No Táxi do Jack était l’une des très belles surprises l’an passé à la Berlinale. La Portugaise Susana Nobre raconte l’histoire de Joaquim, un homme haut en couleur qui approche de la retraite au Portugal mais qui a roulé sa bosse outre-Atlantique dans les années 70. Nobre réalise un portrait à la fois documentaire et romanesque et qui, avec finesse et empathie, évite le pittoresque. No Táxi do Jack fait partie d’un focus dédié au cinéma portugais cette semaine au Festival de La Rochelle. Susana Nobre est notre invitée.
Quel a été le point de départ de No Táxi do Jack ?
Notre relation. J’ai rencontré Joaquim quand j’ai travaillé sur un programme d’éducation pour adultes, au moment de la crise économique de 2008 qui a eu un fort impact social. Les histoires qu’il m’a racontées sur sa vie en Amérique, ses origines, sa façon de conduire sa vie… Son esprit d’entreprise touche principalement à l’usage du monde et à l’exercice de la liberté. Et puis il y avait aussi l’envie de faire un film qui relierait la petite ville de Alhandra et l’Amérique.

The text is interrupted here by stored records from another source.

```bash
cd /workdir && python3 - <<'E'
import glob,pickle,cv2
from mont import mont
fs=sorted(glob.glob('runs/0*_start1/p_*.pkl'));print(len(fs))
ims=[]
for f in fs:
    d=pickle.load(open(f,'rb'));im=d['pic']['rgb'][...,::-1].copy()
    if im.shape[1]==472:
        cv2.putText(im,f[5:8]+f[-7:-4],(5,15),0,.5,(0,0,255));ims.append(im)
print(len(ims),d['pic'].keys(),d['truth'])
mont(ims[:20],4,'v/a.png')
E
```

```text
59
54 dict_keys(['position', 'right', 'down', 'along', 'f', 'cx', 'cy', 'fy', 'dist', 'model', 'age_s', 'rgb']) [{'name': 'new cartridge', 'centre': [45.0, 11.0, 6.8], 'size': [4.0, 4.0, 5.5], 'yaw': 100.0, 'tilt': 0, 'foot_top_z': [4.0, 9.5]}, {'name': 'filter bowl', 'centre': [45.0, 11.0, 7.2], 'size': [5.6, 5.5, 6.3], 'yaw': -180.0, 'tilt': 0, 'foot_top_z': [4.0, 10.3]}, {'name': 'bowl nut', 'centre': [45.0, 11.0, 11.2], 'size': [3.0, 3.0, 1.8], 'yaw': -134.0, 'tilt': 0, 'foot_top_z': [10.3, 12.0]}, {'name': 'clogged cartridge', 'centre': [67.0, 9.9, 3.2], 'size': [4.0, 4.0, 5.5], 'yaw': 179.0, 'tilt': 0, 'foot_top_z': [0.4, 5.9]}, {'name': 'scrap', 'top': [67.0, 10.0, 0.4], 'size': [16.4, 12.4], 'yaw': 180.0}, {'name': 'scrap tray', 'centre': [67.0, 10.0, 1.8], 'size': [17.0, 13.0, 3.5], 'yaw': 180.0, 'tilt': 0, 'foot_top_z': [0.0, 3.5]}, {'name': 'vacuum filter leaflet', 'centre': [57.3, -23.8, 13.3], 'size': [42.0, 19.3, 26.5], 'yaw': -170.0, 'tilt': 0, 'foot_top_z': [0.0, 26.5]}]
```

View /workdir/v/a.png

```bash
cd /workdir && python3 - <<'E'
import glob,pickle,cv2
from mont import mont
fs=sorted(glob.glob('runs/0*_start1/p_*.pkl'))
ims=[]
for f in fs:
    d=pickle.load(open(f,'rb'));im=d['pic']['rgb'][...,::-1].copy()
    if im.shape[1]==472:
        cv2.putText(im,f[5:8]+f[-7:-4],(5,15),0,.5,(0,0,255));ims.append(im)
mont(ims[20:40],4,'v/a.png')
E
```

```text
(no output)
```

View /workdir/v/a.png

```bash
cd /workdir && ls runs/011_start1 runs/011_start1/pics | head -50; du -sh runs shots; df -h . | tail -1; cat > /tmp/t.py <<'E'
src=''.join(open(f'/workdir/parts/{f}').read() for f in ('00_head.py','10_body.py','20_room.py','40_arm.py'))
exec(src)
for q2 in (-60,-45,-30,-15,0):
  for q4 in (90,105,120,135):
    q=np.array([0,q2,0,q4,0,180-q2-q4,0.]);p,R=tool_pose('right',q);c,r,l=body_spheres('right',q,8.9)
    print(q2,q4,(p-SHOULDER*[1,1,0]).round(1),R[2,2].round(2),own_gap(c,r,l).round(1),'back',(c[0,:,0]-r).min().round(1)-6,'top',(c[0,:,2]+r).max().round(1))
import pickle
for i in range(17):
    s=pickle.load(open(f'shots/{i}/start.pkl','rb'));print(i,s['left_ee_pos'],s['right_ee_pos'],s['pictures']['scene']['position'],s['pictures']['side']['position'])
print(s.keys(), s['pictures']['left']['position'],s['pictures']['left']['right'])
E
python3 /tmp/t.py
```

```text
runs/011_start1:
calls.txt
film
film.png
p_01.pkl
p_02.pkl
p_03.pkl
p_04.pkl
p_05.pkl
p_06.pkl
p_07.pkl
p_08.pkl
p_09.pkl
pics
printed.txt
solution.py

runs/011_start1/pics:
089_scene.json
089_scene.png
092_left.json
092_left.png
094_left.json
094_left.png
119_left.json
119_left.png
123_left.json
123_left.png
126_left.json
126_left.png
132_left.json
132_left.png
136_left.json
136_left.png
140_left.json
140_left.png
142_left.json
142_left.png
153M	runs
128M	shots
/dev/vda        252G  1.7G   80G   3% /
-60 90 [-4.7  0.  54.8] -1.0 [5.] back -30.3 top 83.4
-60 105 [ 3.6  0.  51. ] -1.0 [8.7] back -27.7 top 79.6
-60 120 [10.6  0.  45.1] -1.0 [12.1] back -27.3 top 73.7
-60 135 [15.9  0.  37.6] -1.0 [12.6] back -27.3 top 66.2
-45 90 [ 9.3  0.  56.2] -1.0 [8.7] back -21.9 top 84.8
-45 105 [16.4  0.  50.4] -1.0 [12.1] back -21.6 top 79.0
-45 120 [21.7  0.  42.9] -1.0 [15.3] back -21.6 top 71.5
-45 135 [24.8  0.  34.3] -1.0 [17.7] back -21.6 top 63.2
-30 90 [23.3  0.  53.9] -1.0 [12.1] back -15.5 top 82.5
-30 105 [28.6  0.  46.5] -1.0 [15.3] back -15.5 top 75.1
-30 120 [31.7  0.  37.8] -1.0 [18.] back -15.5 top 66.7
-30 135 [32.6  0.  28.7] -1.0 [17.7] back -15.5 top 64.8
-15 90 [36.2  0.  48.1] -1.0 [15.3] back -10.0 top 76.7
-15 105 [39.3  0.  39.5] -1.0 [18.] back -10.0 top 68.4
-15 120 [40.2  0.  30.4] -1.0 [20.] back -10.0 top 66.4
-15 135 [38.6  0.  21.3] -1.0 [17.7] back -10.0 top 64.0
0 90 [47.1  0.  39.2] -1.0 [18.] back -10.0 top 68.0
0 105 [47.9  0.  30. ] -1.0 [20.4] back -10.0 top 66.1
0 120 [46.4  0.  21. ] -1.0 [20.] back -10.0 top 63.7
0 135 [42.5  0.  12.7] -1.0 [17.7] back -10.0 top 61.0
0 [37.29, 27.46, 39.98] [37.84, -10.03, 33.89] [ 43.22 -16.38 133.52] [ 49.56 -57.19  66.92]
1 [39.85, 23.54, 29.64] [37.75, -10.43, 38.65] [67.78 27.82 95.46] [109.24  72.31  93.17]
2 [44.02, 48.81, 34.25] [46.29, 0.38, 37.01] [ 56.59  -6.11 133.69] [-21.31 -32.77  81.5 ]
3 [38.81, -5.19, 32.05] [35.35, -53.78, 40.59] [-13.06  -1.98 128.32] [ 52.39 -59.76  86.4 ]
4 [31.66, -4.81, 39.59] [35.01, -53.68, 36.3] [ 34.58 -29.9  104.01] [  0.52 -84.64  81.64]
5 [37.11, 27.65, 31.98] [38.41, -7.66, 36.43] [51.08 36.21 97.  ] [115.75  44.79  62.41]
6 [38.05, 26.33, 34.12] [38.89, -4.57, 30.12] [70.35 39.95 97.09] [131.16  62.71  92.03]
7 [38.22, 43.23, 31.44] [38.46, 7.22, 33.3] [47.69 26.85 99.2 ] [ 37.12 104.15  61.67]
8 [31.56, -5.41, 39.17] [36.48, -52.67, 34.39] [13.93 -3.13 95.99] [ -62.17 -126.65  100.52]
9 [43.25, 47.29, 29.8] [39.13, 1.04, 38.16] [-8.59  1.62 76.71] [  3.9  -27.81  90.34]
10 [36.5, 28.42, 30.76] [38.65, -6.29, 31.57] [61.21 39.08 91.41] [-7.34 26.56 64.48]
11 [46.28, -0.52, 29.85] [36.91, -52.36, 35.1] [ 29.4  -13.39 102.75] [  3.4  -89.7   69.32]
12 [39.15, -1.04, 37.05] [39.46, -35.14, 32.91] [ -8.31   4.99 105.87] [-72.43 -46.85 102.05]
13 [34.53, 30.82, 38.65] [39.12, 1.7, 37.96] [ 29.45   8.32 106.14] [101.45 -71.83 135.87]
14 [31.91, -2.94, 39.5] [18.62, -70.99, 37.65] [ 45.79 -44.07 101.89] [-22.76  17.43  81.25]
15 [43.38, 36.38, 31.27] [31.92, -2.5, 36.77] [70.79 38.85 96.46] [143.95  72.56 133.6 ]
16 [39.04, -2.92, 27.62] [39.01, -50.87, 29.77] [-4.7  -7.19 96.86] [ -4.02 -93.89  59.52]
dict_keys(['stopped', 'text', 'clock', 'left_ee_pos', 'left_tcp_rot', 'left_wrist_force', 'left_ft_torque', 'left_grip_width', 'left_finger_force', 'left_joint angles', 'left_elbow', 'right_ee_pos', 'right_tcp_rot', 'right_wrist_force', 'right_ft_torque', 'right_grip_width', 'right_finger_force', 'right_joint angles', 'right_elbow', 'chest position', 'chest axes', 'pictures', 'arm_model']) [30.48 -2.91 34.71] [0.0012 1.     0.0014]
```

Joaquim partage ses souvenirs des années 70 et 80, et visuellement, No Táxi do Jack ressemble à un film américain de cette époque. Qu’est-ce que vous souhaitiez transmettre par cette approche formelle ?
Joaquim a importé ce style à son retour d’Amérique; c’était assez courant dans les communautés d’émigrants. C’est quelque chose qu’il garde de ces temps en Amérique, cela le protège d’une certaine image du vieillissement qu’il veut retarder. Pour le film, cela lui donne un semblant d’intemporalité; comme s’il était en orbite à traverser différents temps et espaces en tant qu’observateur, comme quelqu’un qui serait un peu hors de la vie pour mieux la comprendre.
No Táxi do Jack parle du passé mais c’est aussi un film qui parvient à parler du présent. Pouvez-vous nous en dire davantage sur ce paradoxe ?
Oui, je pense que vous avez raison : à travers la voix de Joaquim nous entendons les histoires sur les chutes successives de la bourse de Wall Street, nous réalisons qu’il passait sa vie de crise en crise et comment ces crises ont affecté sa vie – comme nous tous. Sous les pieds de Joaquim, il y a d’immenses morceaux d’histoire qui ne peuvent être séparés avec aujourd’hui. Ce sont les réseaux d’une transmission historique, pour reprendre dans un autre contexte les termes politiques de Mamadou Ba (un activiste politique portugais) sur le racisme.
Qui sont vos cinéastes de prédilection et/ou qui vous inspirent ?
La constellation de films que je peux invoquer pour No Táxi do Jack sont Route One de Robert Kramer, Les Fraises sauvages d’Ingmar Bergman, Alenka de Boris Barnet, Au loin s’en vont les nuages d’Aki Kaurismaki, Non, ou la vaine gloire de commander de Manoel de Oliveira, Belarmino de Fernando Lopes et un peu de Scorsese bien sûr.
Quelle est la dernière fois où vous avez eu l’impression de voir quelque chose de neuf, de découvrir un nouveau talent ?
J’ai beaucoup aimé Senses de Ryusuke Hamaguchi. C’est un film de 2015 mais j’ai vu récemment. Je citerais aussi les films de Martin Rejtman (Magic Gloves, c’est super!), et le cinéma argentin qui en général est très vivant.
Entretien réalisé par Nicolas Bardot le 3 mars 2021. Un grand merci à Gloria Zerbinati.